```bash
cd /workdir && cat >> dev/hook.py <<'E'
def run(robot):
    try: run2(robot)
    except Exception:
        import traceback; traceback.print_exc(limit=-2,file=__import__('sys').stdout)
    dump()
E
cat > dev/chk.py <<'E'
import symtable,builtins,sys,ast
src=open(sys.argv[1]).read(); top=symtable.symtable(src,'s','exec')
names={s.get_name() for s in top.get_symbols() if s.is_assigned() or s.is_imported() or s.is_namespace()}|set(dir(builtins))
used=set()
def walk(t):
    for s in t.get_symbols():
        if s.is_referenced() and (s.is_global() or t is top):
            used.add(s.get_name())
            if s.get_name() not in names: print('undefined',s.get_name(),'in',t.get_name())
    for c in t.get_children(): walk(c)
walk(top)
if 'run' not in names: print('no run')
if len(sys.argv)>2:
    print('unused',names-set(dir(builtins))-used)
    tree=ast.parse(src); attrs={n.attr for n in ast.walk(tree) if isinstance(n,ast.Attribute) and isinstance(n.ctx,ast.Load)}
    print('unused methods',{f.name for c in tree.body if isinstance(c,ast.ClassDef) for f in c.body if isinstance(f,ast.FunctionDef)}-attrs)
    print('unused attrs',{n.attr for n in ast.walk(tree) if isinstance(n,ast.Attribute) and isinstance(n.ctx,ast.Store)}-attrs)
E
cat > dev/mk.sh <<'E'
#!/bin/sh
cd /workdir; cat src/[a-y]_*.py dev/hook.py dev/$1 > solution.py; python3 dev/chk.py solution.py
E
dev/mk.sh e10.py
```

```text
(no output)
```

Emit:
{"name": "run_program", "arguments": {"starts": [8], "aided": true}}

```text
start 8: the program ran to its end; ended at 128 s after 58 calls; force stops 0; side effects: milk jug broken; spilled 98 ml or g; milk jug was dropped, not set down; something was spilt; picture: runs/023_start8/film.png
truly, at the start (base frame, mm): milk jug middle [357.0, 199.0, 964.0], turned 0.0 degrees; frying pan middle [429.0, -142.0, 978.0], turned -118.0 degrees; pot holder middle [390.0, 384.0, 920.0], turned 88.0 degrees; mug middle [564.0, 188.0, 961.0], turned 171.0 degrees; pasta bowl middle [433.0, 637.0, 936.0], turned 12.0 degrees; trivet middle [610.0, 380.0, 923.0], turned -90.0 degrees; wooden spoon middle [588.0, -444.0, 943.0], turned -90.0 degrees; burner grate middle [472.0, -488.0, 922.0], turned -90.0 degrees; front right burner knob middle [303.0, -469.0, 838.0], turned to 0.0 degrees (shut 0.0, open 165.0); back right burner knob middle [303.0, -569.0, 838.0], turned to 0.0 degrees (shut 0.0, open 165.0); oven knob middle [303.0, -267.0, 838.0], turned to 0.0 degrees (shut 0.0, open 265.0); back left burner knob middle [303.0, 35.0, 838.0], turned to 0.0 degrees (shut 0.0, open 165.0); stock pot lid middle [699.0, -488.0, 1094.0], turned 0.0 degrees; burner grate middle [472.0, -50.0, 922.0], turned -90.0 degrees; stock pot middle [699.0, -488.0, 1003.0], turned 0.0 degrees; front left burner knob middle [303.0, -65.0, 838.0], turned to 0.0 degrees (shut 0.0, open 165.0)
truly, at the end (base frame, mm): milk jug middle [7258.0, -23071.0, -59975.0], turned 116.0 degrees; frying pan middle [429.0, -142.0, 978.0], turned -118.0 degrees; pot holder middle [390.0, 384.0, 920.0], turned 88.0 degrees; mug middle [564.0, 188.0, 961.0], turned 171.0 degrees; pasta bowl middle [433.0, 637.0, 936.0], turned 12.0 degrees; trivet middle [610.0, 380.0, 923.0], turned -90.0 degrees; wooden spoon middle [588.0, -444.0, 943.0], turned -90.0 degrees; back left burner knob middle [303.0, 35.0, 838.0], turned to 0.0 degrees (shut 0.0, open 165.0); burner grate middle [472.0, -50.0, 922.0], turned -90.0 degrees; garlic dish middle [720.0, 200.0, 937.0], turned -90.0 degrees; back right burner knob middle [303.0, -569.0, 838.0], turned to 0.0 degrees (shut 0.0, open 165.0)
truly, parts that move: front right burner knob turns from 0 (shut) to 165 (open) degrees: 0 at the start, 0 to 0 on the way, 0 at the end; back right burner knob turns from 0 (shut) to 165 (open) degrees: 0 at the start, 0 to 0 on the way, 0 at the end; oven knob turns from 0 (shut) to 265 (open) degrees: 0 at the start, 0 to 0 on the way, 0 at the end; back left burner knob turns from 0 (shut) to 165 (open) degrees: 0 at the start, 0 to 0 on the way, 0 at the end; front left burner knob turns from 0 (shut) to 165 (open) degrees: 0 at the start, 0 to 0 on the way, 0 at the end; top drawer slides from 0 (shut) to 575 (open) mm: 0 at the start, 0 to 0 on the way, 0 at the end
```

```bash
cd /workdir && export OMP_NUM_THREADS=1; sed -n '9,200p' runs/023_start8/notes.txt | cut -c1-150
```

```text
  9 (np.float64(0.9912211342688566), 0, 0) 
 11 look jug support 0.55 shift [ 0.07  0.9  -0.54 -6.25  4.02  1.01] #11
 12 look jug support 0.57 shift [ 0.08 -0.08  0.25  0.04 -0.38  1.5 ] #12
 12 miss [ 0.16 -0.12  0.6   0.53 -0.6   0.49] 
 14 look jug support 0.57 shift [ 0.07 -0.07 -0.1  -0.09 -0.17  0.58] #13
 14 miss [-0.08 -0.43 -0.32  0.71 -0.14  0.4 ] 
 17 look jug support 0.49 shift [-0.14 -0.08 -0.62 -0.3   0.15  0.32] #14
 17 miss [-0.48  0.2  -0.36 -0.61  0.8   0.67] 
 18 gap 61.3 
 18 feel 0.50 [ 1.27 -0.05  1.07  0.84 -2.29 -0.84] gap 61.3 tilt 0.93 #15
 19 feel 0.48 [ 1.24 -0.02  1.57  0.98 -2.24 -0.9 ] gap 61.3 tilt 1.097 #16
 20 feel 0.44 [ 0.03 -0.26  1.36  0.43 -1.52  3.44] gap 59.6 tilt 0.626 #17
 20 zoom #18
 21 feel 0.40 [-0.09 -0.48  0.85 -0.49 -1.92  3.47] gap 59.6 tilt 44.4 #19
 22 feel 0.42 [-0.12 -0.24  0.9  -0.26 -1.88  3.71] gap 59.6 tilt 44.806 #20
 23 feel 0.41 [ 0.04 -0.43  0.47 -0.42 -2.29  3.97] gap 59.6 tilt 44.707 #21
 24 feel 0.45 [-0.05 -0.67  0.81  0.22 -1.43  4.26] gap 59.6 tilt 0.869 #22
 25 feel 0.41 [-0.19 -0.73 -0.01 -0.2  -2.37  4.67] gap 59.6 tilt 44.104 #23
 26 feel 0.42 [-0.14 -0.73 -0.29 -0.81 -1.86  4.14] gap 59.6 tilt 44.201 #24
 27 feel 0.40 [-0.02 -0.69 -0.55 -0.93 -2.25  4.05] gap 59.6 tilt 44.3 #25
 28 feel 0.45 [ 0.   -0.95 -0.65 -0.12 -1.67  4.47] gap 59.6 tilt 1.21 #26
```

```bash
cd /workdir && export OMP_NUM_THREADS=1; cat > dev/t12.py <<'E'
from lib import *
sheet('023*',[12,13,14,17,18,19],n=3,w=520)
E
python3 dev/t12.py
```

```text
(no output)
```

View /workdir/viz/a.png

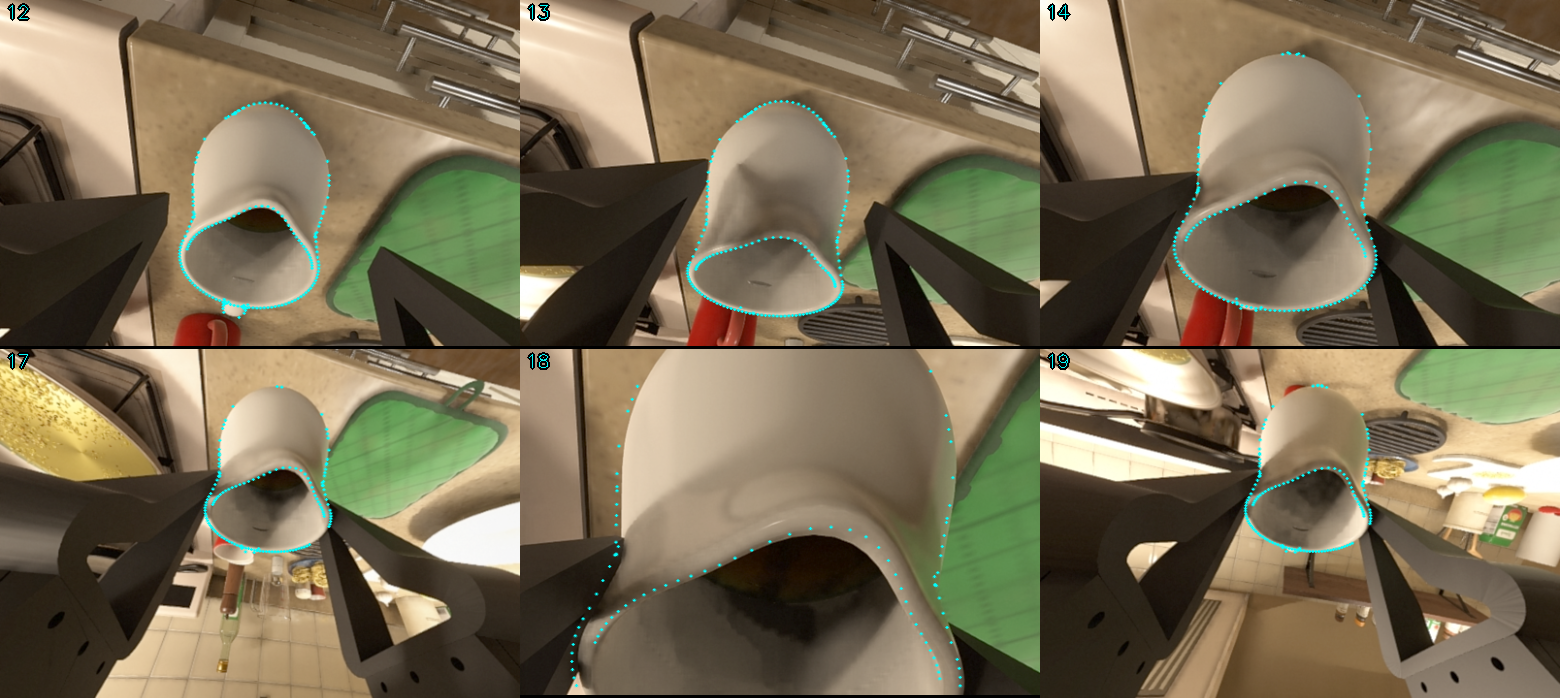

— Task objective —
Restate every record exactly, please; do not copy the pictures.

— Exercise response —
```bash
cd /workdir && cat >> dev/hook.py <<'E'
def run(robot):
    try: run2(robot)
    except Exception:
        import traceback; traceback.print_exc(limit=-2,file=__import__('sys').stdout)
    dump()
E
cat > dev/chk.py <<'E'
import symtable,builtins,sys,ast
src=open(sys.argv[1]).read(); top=symtable.symtable(src,'s','exec')
names={s.get_name() for s in top.get_symbols() if s.is_assigned() or s.is_imported() or s.is_namespace()}|set(dir(builtins))
used=set()
def walk(t):
    for s in t.get_symbols():
        if s.is_referenced() and (s.is_global() or t is top):
            used.add(s.get_name())
            if s.get_name() not in names: print('undefined',s.get_name(),'in',t.get_name())
    for c in t.get_children(): walk(c)
walk(top)
if 'run' not in names: print('no run')
if len(sys.argv)>2:
    print('unused',names-set(dir(builtins))-used)
    tree=ast.parse(src); attrs={n.attr for n in ast.walk(tree) if isinstance(n,ast.Attribute) and isinstance(n.ctx,ast.Load)}
    print('unused methods',{f.name for c in tree.body if isinstance(c,ast.ClassDef) for f in c.body if isinstance(f,ast.FunctionDef)}-attrs)
    print('unused attrs',{n.attr for n in ast.walk(tree) if isinstance(n,ast.Attribute) and isinstance(n.ctx,ast.Store)}-attrs)
E
cat > dev/mk.sh <<'E'
#!/bin/sh
cd /workdir; cat src/[a-y]_*.py dev/hook.py dev/$1 > solution.py; python3 dev/chk.py solution.py
E
dev/mk.sh e10.py
```

```text
(no output)
```

Emit:
{"name": "run_program", "arguments": {"starts": [8], "aided": true}}

```text
start 8: the program ran to its end; ended at 128 s after 58 calls; force stops 0; side effects: milk jug broken; spilled 98 ml or g; milk jug was dropped, not set down; something was spilt; picture: runs/023_start8/film.png
truly, at the start (base frame, mm): milk jug middle [357.0, 199.0, 964.0], turned 0.0 degrees; frying pan middle [429.0, -142.0, 978.0], turned -118.0 degrees; pot holder middle [390.0, 384.0, 920.0], turned 88.0 degrees; mug middle [564.0, 188.0, 961.0], turned 171.0 degrees; pasta bowl middle [433.0, 637.0, 936.0], turned 12.0 degrees; trivet middle [610.0, 380.0, 923.0], turned -90.0 degrees; wooden spoon middle [588.0, -444.0, 943.0], turned -90.0 degrees; burner grate middle [472.0, -488.0, 922.0], turned -90.0 degrees; front right burner knob middle [303.0, -469.0, 838.0], turned to 0.0 degrees (shut 0.0, open 165.0); back right burner knob middle [303.0, -569.0, 838.0], turned to 0.0 degrees (shut 0.0, open 165.0); oven knob middle [303.0, -267.0, 838.0], turned to 0.0 degrees (shut 0.0, open 265.0); back left burner knob middle [303.0, 35.0, 838.0], turned to 0.0 degrees (shut 0.0, open 165.0); stock pot lid middle [699.0, -488.0, 1094.0], turned 0.0 degrees; burner grate middle [472.0, -50.0, 922.0], turned -90.0 degrees; stock pot middle [699.0, -488.0, 1003.0], turned 0.0 degrees; front left burner knob middle [303.0, -65.0, 838.0], turned to 0.0 degrees (shut 0.0, open 165.0)
truly, at the end (base frame, mm): milk jug middle [7258.0, -23071.0, -59975.0], turned 116.0 degrees; frying pan middle [429.0, -142.0, 978.0], turned -118.0 degrees; pot holder middle [390.0, 384.0, 920.0], turned 88.0 degrees; mug middle [564.0, 188.0, 961.0], turned 171.0 degrees; pasta bowl middle [433.0, 637.0, 936.0], turned 12.0 degrees; trivet middle [610.0, 380.0, 923.0], turned -90.0 degrees; wooden spoon middle [588.0, -444.0, 943.0], turned -90.0 degrees; back left burner knob middle [303.0, 35.0, 838.0], turned to 0.0 degrees (shut 0.0, open 165.0); burner grate middle [472.0, -50.0, 922.0], turned -90.0 degrees; garlic dish middle [720.0, 200.0, 937.0], turned -90.0 degrees; back right burner knob middle [303.0, -569.0, 838.0], turned to 0.0 degrees (shut 0.0, open 165.0)
truly, parts that move: front right burner knob turns from 0 (shut) to 165 (open) degrees: 0 at the start, 0 to 0 on the way, 0 at the end; back right burner knob turns from 0 (shut) to 165 (open) degrees: 0 at the start, 0 to 0 on the way, 0 at the end; oven knob turns from 0 (shut) to 265 (open) degrees: 0 at the start, 0 to 0 on the way, 0 at the end; back left burner knob turns from 0 (shut) to 165 (open) degrees: 0 at the start, 0 to 0 on the way, 0 at the end; front left burner knob turns from 0 (shut) to 165 (open) degrees: 0 at the start, 0 to 0 on the way, 0 at the end; top drawer slides from 0 (shut) to 575 (open) mm: 0 at the start, 0 to 0 on the way, 0 at the end
```

```bash
cd /workdir && export OMP_NUM_THREADS=1; sed -n '9,200p' runs/023_start8/notes.txt | cut -c1-150
```

```text
  9 (np.float64(0.9912211342688566), 0, 0) 
 11 look jug support 0.55 shift [ 0.07  0.9  -0.54 -6.25  4.02  1.01] #11
 12 look jug support 0.57 shift [ 0.08 -0.08  0.25  0.04 -0.38  1.5 ] #12
 12 miss [ 0.16 -0.12  0.6   0.53 -0.6   0.49] 
 14 look jug support 0.57 shift [ 0.07 -0.07 -0.1  -0.09 -0.17  0.58] #13
 14 miss [-0.08 -0.43 -0.32  0.71 -0.14  0.4 ] 
 17 look jug support 0.49 shift [-0.14 -0.08 -0.62 -0.3   0.15  0.32] #14
 17 miss [-0.48  0.2  -0.36 -0.61  0.8   0.67] 
 18 gap 61.3 
 18 feel 0.50 [ 1.27 -0.05  1.07  0.84 -2.29 -0.84] gap 61.3 tilt 0.93 #15
 19 feel 0.48 [ 1.24 -0.02  1.57  0.98 -2.24 -0.9 ] gap 61.3 tilt 1.097 #16
 20 feel 0.44 [ 0.03 -0.26  1.36  0.43 -1.52  3.44] gap 59.6 tilt 0.626 #17
 20 zoom #18
 21 feel 0.40 [-0.09 -0.48  0.85 -0.49 -1.92  3.47] gap 59.6 tilt 44.4 #19
 22 feel 0.42 [-0.12 -0.24  0.9  -0.26 -1.88  3.71] gap 59.6 tilt 44.806 #20
 23 feel 0.41 [ 0.04 -0.43  0.47 -0.42 -2.29  3.97] gap 59.6 tilt 44.707 #21
 24 feel 0.45 [-0.05 -0.67  0.81  0.22 -1.43  4.26] gap 59.6 tilt 0.869 #22
 25 feel 0.41 [-0.19 -0.73 -0.01 -0.2  -2.37  4.67] gap 59.6 tilt 44.104 #23
 26 feel 0.42 [-0.14 -0.73 -0.29 -0.81 -1.86  4.14] gap 59.6 tilt 44.201 #24
 27 feel 0.40 [-0.02 -0.69 -0.55 -0.93 -2.25  4.05] gap 59.6 tilt 44.3 #25
 28 feel 0.45 [ 0.   -0.95 -0.65 -0.12 -1.67  4.47] gap 59.6 tilt 1.21 #26
```

```bash
cd /workdir && export OMP_NUM_THREADS=1; cat > dev/t12.py <<'E'
from lib import *
sheet('023*',[12,13,14,17,18,19],n=3,w=520)
E
python3 dev/t12.py
```

```text
(no output)
```

View /workdir/viz/a.png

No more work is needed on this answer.